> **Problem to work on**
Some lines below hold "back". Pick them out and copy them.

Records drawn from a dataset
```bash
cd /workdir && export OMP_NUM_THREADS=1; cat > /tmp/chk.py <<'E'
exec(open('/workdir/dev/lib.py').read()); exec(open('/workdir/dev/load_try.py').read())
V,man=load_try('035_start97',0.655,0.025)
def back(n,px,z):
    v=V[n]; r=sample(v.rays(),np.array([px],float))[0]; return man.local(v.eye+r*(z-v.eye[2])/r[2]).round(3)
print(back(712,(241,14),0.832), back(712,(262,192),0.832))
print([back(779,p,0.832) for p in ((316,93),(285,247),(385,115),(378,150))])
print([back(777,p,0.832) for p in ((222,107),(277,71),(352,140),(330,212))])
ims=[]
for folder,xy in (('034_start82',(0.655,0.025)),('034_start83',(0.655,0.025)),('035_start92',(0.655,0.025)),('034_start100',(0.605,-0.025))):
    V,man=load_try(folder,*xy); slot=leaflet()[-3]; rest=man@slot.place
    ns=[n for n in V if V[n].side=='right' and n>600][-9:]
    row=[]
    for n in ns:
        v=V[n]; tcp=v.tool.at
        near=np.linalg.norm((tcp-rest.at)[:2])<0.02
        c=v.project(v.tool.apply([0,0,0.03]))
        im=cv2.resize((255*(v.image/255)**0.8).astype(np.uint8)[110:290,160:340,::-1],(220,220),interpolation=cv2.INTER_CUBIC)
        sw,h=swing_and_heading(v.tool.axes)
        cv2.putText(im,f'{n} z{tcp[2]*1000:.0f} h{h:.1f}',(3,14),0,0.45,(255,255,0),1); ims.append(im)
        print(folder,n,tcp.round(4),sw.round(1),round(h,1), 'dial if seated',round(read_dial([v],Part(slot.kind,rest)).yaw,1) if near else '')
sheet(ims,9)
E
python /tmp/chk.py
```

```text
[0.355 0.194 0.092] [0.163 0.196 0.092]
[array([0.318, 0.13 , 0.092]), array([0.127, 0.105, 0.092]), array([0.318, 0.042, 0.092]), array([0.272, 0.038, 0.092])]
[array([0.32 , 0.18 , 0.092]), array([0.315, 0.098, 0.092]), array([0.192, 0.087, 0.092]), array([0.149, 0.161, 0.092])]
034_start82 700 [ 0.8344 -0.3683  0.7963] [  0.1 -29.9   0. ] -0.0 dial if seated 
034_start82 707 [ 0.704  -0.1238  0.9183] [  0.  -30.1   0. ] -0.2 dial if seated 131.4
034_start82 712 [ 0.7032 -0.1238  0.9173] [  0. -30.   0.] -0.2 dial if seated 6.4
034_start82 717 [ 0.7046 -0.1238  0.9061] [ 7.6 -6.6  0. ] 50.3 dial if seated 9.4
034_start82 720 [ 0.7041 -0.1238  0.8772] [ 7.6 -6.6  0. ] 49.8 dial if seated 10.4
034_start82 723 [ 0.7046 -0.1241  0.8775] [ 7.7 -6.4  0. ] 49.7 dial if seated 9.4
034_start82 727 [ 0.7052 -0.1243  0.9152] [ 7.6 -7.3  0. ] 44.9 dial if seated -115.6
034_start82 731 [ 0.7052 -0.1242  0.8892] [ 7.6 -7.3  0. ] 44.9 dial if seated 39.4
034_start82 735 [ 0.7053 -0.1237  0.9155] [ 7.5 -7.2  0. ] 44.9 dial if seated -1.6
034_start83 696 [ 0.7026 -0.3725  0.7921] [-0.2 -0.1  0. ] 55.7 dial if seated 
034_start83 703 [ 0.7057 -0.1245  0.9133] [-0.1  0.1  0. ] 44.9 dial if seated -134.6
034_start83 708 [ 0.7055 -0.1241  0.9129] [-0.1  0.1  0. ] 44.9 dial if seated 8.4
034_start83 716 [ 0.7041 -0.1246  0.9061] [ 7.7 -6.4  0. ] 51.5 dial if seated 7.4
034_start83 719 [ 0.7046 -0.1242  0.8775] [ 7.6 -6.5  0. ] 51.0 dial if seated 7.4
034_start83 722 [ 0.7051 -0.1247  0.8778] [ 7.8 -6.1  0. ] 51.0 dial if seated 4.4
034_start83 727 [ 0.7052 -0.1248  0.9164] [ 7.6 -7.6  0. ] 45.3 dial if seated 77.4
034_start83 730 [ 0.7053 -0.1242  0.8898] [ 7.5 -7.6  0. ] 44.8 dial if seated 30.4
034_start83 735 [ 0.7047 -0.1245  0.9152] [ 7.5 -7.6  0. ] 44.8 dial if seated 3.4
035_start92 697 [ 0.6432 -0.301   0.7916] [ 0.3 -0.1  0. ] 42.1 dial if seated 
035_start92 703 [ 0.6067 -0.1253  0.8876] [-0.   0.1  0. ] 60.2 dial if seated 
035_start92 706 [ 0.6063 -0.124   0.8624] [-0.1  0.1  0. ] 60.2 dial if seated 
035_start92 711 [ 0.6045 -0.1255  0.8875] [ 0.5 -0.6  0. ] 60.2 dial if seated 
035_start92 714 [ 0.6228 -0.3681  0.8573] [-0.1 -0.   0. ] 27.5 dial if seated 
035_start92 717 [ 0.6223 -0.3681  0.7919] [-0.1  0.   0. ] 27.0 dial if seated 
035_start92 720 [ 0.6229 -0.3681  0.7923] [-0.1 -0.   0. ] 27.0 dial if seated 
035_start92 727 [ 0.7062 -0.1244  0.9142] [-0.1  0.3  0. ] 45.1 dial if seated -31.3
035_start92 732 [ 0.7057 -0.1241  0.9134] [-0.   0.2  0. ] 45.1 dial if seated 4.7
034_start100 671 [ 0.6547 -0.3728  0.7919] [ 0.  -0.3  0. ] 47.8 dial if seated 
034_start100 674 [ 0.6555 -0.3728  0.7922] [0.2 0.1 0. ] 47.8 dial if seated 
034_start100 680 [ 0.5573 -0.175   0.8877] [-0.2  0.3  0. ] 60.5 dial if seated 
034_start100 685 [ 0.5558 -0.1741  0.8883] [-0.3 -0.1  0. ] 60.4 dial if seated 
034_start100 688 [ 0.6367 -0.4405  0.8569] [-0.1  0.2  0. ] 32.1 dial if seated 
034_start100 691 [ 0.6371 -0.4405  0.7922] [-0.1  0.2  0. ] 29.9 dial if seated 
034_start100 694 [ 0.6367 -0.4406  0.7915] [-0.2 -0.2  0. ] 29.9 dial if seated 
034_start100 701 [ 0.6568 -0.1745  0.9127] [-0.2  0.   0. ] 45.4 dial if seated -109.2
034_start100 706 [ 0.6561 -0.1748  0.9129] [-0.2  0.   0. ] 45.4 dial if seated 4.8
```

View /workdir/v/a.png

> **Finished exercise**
def back(n,px,z):
print(back(712,(241,14),0.832), back(712,(262,192),0.832))
print([back(779,p,0.832) for p in ((316,93),(285,247),(385,115),(378,150))])
print([back(777,p,0.832) for p in ((222,107),(277,71),(352,140),(330,212))])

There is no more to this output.